I just had my first analysis course as an undergraduate, and I'm trying to learn more about analytic number theory. Right now I'm looking at prime numbers in particular–I'm studying (mostly just thinking and scribbling) on my own during my winter break. I've come across an infinite product that I'm trying to evaluate: I'm fairly sure it converges to 0, but I have no idea of how to prove this, since it is a product over the primes and, so far as I know, we have very few techniques for analyzing the behavior of the prime numbers.
I haven't learned how to use LaTex yet, but the infinite product is simple: it is the product over all primes of (p-1)/p.
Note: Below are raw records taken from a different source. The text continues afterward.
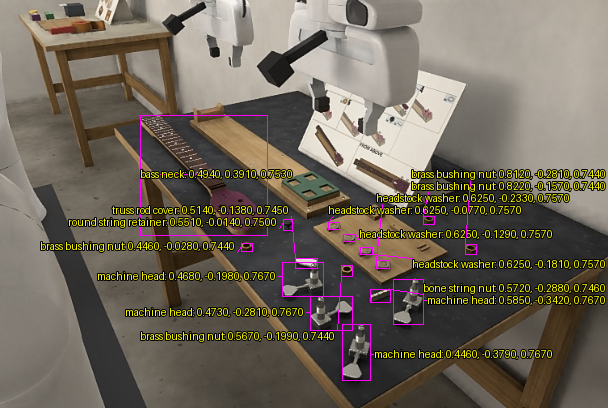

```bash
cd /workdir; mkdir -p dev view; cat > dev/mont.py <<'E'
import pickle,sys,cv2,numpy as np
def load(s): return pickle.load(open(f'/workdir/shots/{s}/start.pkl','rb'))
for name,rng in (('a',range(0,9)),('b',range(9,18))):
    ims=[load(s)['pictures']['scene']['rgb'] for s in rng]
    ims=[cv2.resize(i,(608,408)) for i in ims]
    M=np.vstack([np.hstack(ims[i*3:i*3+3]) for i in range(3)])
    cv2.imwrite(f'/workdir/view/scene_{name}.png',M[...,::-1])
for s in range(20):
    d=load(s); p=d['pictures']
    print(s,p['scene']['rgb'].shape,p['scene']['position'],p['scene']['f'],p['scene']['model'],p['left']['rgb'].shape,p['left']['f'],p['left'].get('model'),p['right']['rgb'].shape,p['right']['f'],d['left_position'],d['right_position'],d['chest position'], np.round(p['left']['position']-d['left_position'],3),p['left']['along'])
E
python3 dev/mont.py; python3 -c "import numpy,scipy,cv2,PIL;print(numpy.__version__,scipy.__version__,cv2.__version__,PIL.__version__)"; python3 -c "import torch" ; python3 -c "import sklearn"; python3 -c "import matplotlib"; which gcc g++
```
It seems intuitive to me that the limit of the partial products is 0, but I have no idea how to prove it, mostly because I don't know how to analyze the behavior of the primes in this setting.
Any help would be very much appreciated. Thanks.
Best Answer
A more elementary way to prove this would be to notice that one may write $$\left(1+\frac{1}p+\frac{1}{p^2}+\frac{1}{p^3}+\ldots\right)=\frac{1}{1-\frac{1}p}=\frac{p}{p-1}.$$ This is the reciprocal of the term you want - which is to say that the product $$S=\prod_p 1+\frac{1}p+\frac{1}{p^2}+\frac{1}{p^3}+\ldots$$ is the reciprocal of the one you're finding (since $\frac{1}x\frac{1}y=\frac{1}{xy}$ we can bring the reciprocal outside the product). We want to show that $S=\infty$. However, this isn't too hard: We can use use a sort of distributive law to turn the above into a sum - in particular, notice that, for instance $$\left(1+\frac{1}2+\frac{1}{2^2}+\ldots\right)\left(1+\frac{1}3+\frac{1}{3^2}+\ldots\right)$$ will be the sum $$1+\frac{1}{2}+\frac{1}{2^2}+\ldots +\frac{1}3+\frac{1}{3\cdot 2}+\frac{1}{3\cdot 2^2}+\ldots + \frac{1}{3^2}+\frac{1}{3^2\cdot 2}+\frac{1}{3^2\cdot 2^2}\ldots$$ where the sum runs over all numbers of the form $\frac{1}{2^a3^b}$. Extending to the infinite case, we can show that, when we distribute out the product for $S$, we get the sum of $\frac{1}n$ over all integers writable as a product of primes - since all positive integers are uniquely representable as such a product, we can conclude that $$S=\sum_{n=1}^{\infty}\frac{1}n$$ meaning $S$ diverges to $\infty$ so $\frac{1}S$ is $0$.
You can make this rigorous by noting the following equality relating partial sums: $$\sum_{n=1}^{k}\frac{1}n\leq \prod_{p\leq k}\left(1+\frac{1}p+\frac{1}{p^2}+\ldots + \frac{1}{p^k}\right)$$ which follows from your run-of-the-mill distributive law and the fact that all $n$ below $k$ are writable as a product of primes below $k$ with exponent less than $k$.